Contacts ascribed this to weak global demand, sterling’s recent
appreciation against the US dollar and the expiry of fixed-price
contracts taken out during 2008’s spike in commodity prices.
Looking forward, however, many contacts were planning on
the basis that the recent strengthening of the world economy
and the pickup in oil prices would lead to increases in materials
costs.
Output prices
Spare capacity had continued to press down on the prices of
business services and manufactured goods, reflected in a drift
down in the Agents’ scores (Chart 5). That had been most
marked for business services, where most contacts had
reported prices down relative to the same period a year earlier.

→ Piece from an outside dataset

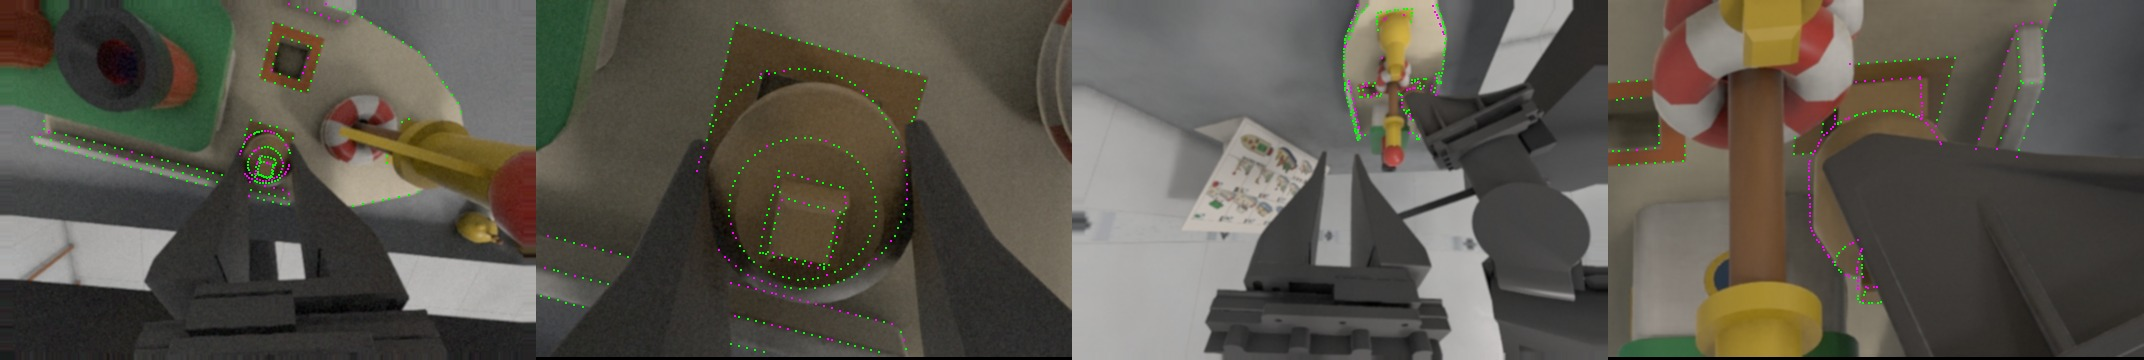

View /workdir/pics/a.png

Many professional service providers had cut fees and
charge-out rates; hotel room rates and air travel prices had
fallen; and the excess of retail and office space had led to
downward pressure on rents. Manufacturers had also reported
that their output prices were under downward pressure. But
with very low gross profit margins, many had sought to resist
that pressure, so that the trend in prices was less stark than
was the case for business services.
Consumer prices
As had been the case for some time, consumer goods price
inflation remained low, but positive. New car prices had
continued to rise as dealers passed on manufacturers’ price
increases. And there had been some further reports of
pass-through of higher import prices. Some contacts
anticipated further pass-through in the autumn. But as in the
previous report, others had scaled back plans for future
pass-through having been surprised by the sensitivity of
demand to recent changes in price. There was further evidence
that the downward pressure from widespread promotional
activity had eased as consumer demand had picked up and
retailers had cleared excess stocks. A similar picture was
evident in the services sector, where the slight improvement in
consumer demand in recent months had ameliorated earlier
downward pressure on price inflation.